In ‘History of Beauty,’ Umberto Eco suggested that beauty’s power over others happens through subconscious instinct. Good looks compel powerful responses in others, a theory that has long held weight with economists who examine aesthetics and salary distribution. The beauty premium focuses on an unexplained phenomenon that seems to bring imbalance to the labor market. Classic ideas of beauty have been directly linked to earning potential.
Harvard economists, Mobius and Rosenblat, dug into the issue of looks and career in a 2006 study that aimed to determine whether confidence, performance or beauty governed employer hiring decisions. Their trials revealed that employers have greater professional confidence in women they consider attractive. The results were dramatic enough to raise the most impervious of eyebrows; the beauty premium governed a total of 55% of interview outcomes.
Doorley and Sierminskas were inspired to conduct a 2012 trial, which proved that wages are distributed according to the looks of both men and women. Naomi Woolfe may have focused on the myths of beauty, but in the corporate job market, professionals are unconsciously responding to attractiveness in an authentic and pervasive way. Those who are young and attractive command loftier salaries and more vibrant career paths. People with below average looks earn an average of 9% less, while those with above average looks earn 5% more than those with average appearances.

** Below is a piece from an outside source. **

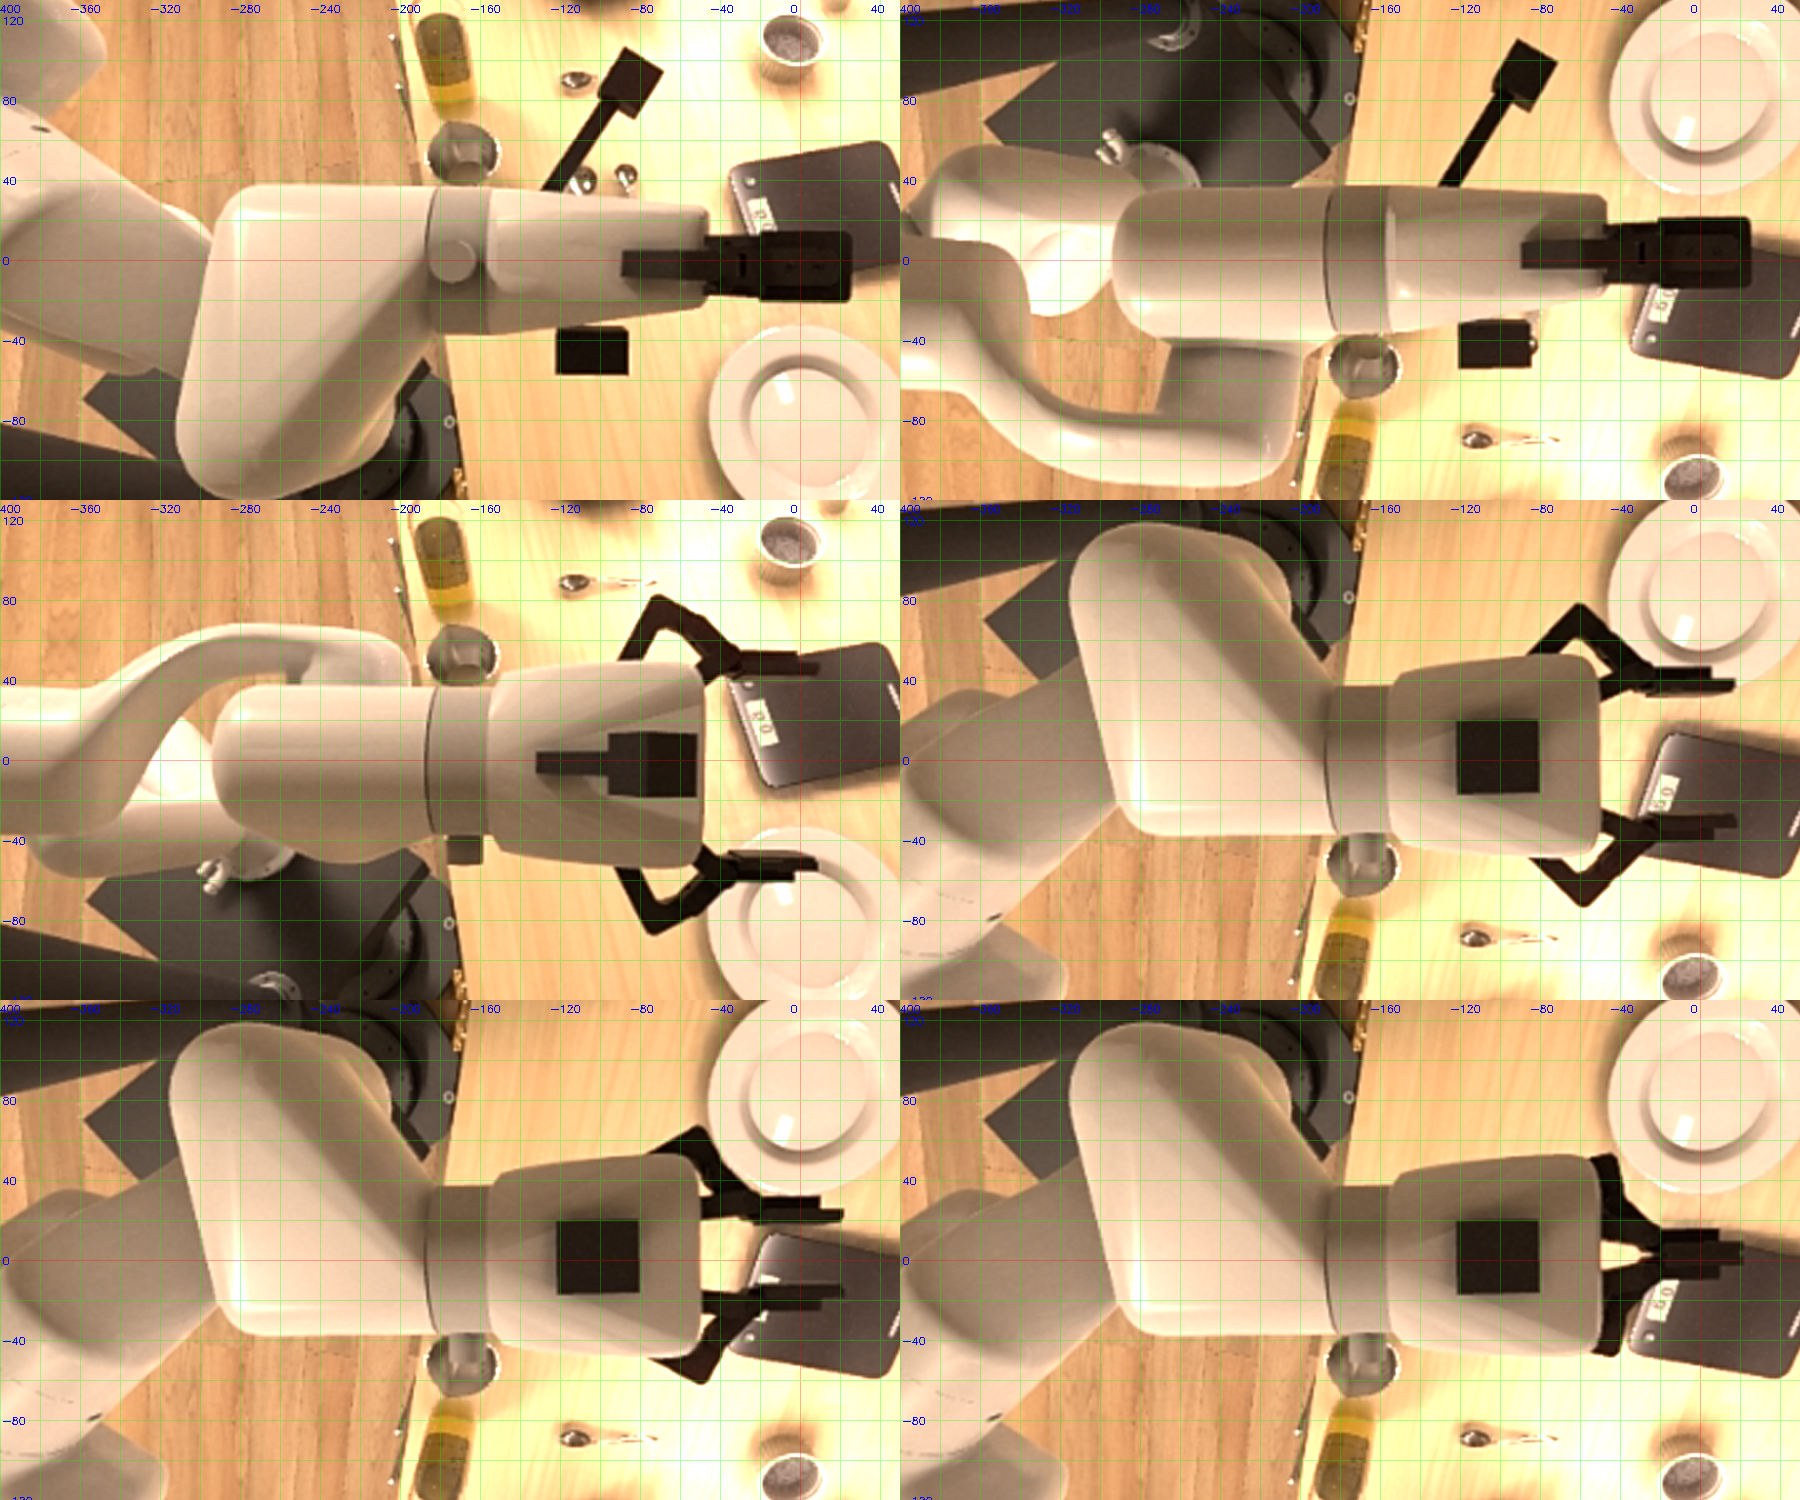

In today’s dwindling economy, it is no longer enough to participate in the job market using competence alone. Almost 8% of U.S. citizens were unemployed in January 2013. Eight million citizens were underemployed and the majority of employed citizens were dissatisfied with their salaries. The labor market has become fiercely competitive and age discrimination is rife. Where the majority of workers in their thirties take three months to find employment, most of those in their sixties remain in the job market for between 12 and eighteen months before finding work.
Job seekers are waking up to the facts about beauty and career and using them to gain career fulfillment. The cosmetic surgery industry has ballooned by 500% since 2007, with the majority of procedures targeting the pursuit of youthfulness. Cosmetic surgery has become a hidden resume attachment that improves career opportunities. In Western countries where interviewers need to avoid accusations of contravening the Age Discrimination in Employment Act, more candidates are having face-lifts to create the illusion of youthfulness.
Age discrimination is the only remaining legal bias and interviewees are gaining a competitive edge against younger applicants through cosmetic procedures that erase their sagging and wrinkles. To fall on the right side of the beauty bias, 13% of women and 10% of men would choose cosmetic surgery if they were certain it would give them a steeper climb to the top of the career ladder.
Hiring managers today are less reticent to admit that they consider attractiveness to be a valid factor when choosing staff. Most readily admit that beauty is placed higher in their selection criteria than education. Face-lifts that improve youthful contouring may be the magical factor that takes careers to new heights.